Submitted by: William "Bill" Seach (grandson)
William Seach served in World War 1 with the United States Navy.
William Seach was a recipient of the Medal of Honor for his service in China during the Boxer Rebellion, prior to World War I. When he died in 1978, he was the oldest. and longest-living, recipient of the Medal of Honor, and the last surviving US veteran of the Boxer Rebellion to receive the medal. His story was shared with us by his namesake grandson, Bill Seach:
During WW I, William Seach was Gunnery Officer on board Troop Transport U.S. Abraham Lincoln. The Lincoln was torpedoed/ sunk May 31, 1918 by the German submarine U-90. Lt Seach was wounded, but taken on board and briefly made a prisoner aboard the U-90. The German U-Boat crew had no idea they had captured a Medal of Honor recipient.
In 1898, as an Ordinary Seaman, Seach was in to China during the Boxer Rebellion. As part of the relief expedition of the Allied forces, Seach distinguished himself by meritorious conduct in a number of incidents, and was awarded the Medal of Honor.
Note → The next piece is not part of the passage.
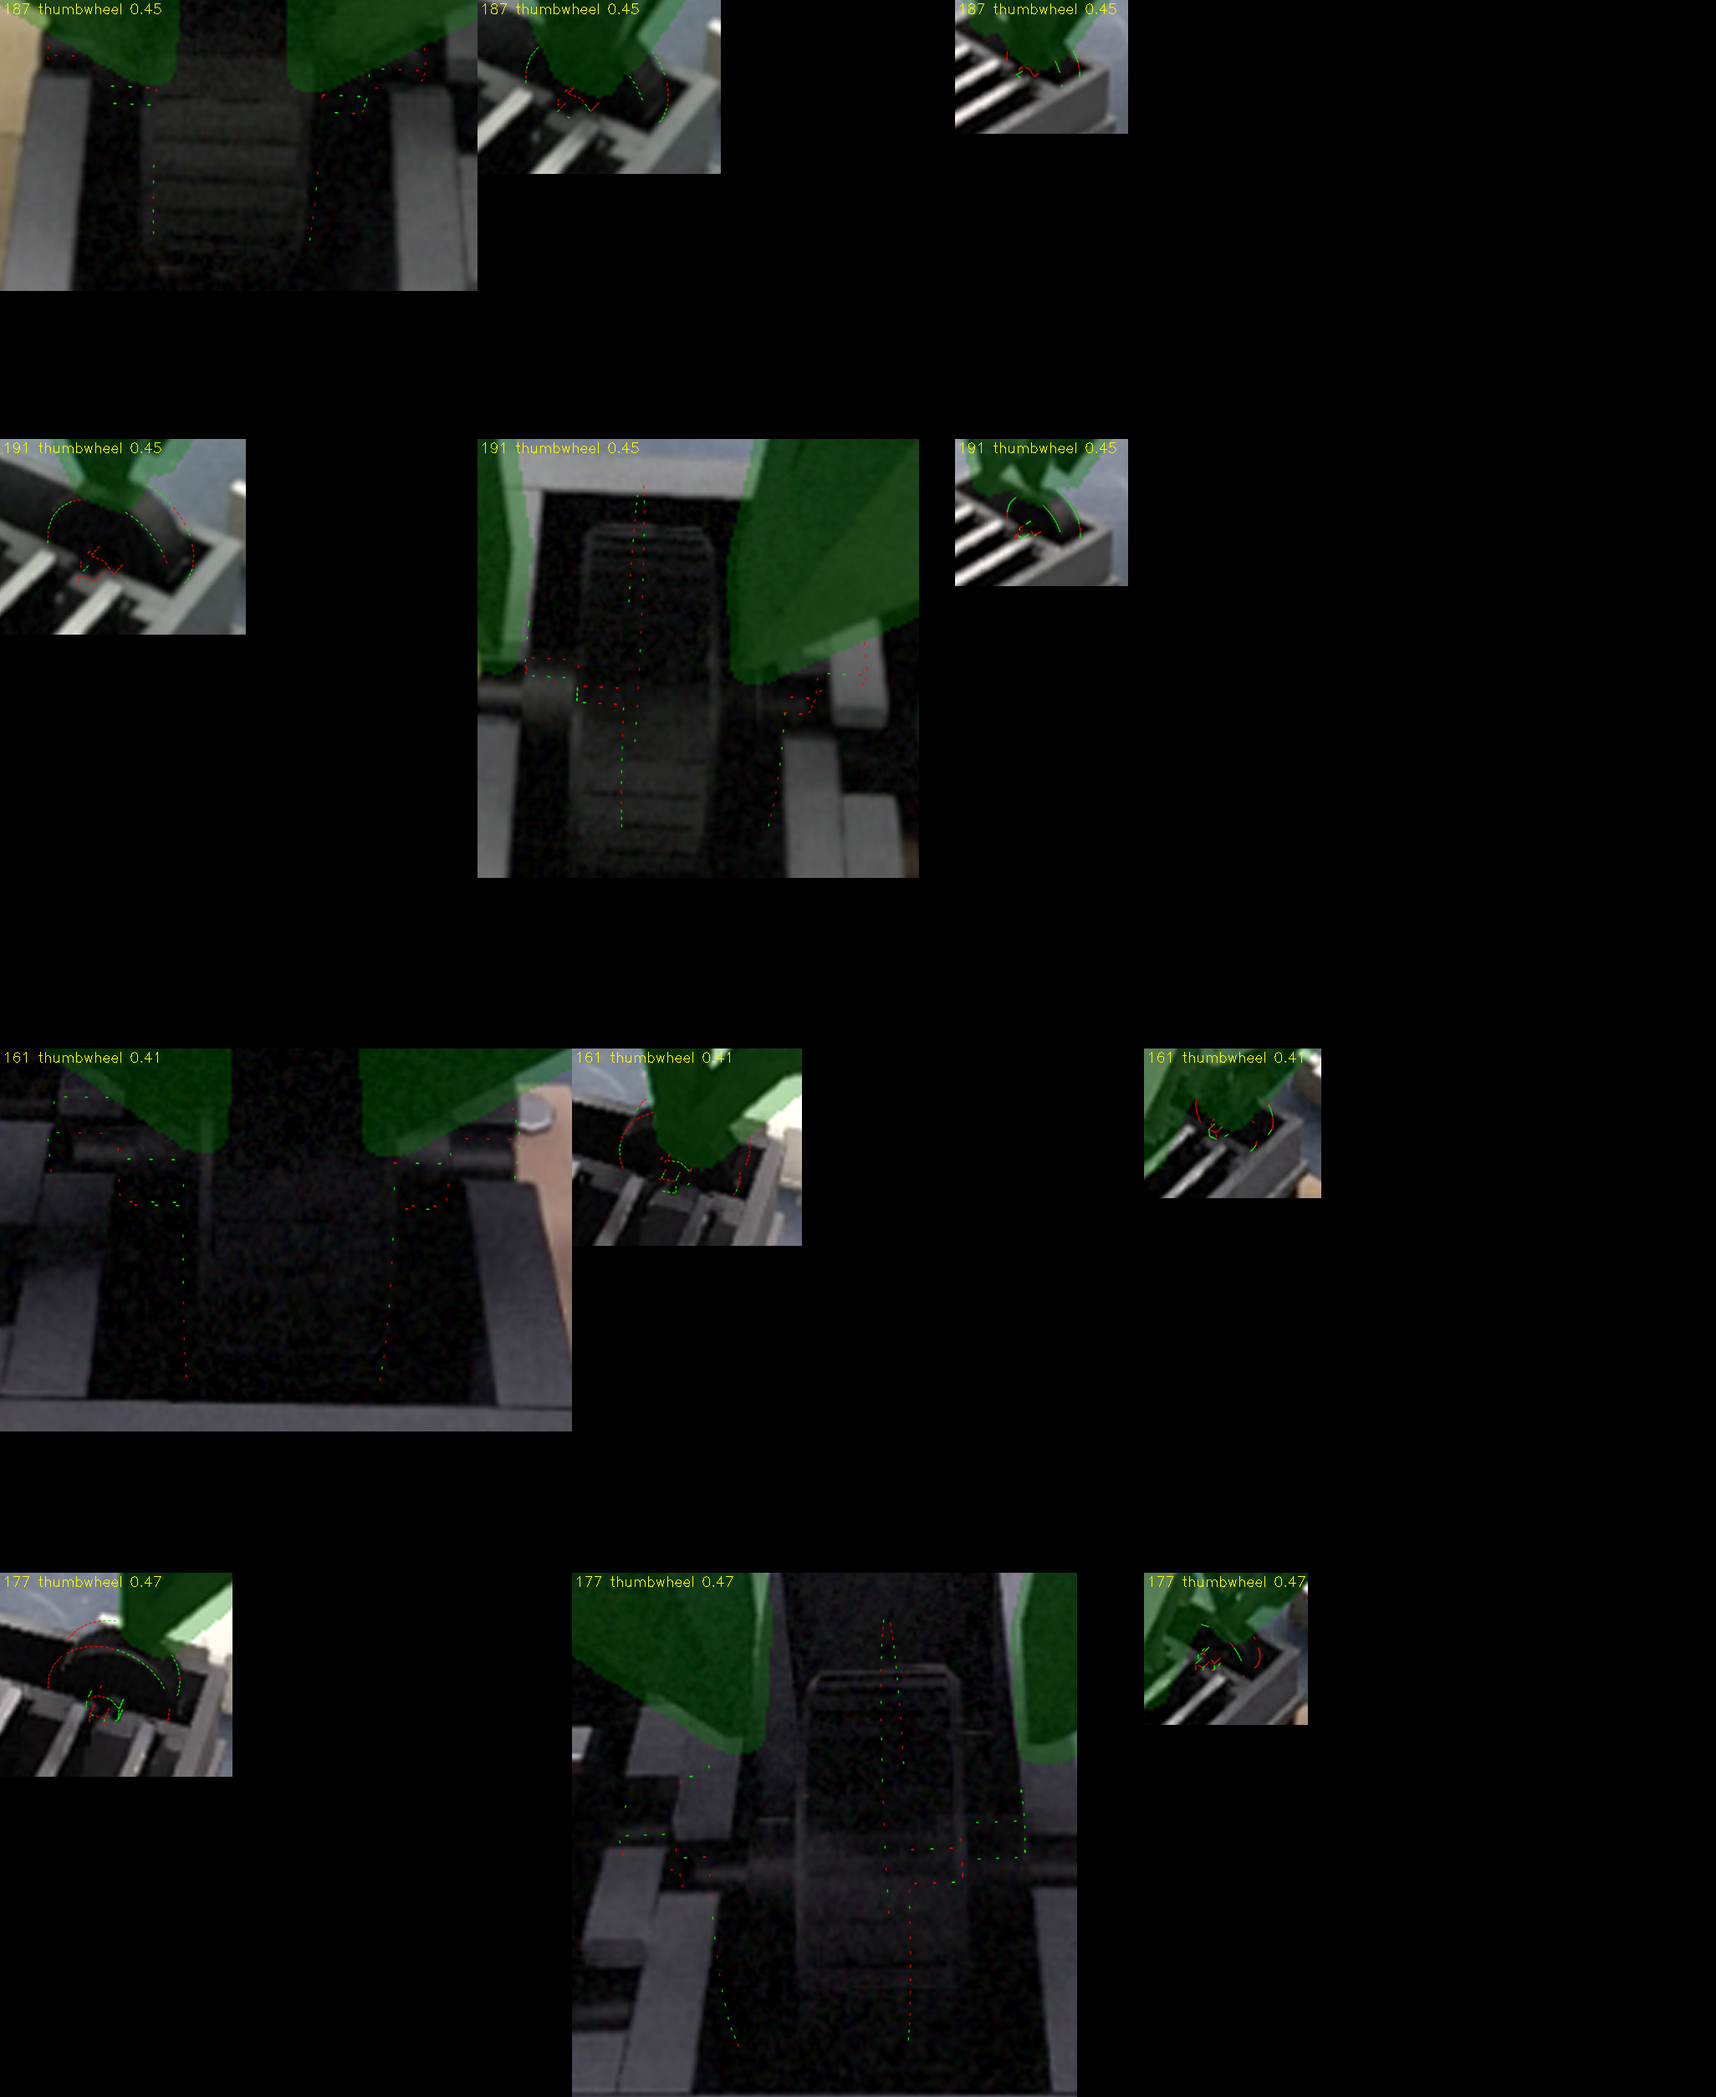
After the torpedoing in 1918, Seach was held on the submarine with another USS Florida shipmate, Lt Edouard Izac, who would himself be awarded the Medal of Honor for his actions in escaping his German wartime captors.
Seach was evidently released back to the ocean by the U-90 crew later.
Lt Seach was wounded in the experience, and was later rescued by the French. Lt Seach's injuries were such that, following his identification from French Hospital, he was shipped to the Walter Reed Hospital.
My grandmother had just given birth to my father, William Seach, in August 1918, possibly earlier believing herself to be a widow.
At Walter Reed, the doctors' final counsel was that Lt. Seach was in such bad condition that he should be sent home "to die peacefully".
Surprise -- he lived to be the longest-surviving recipient of the Medal of Honor, attaining an age of 101.5, and the last surviving U.S. recipient of the MOH in the Boxer Rebellion.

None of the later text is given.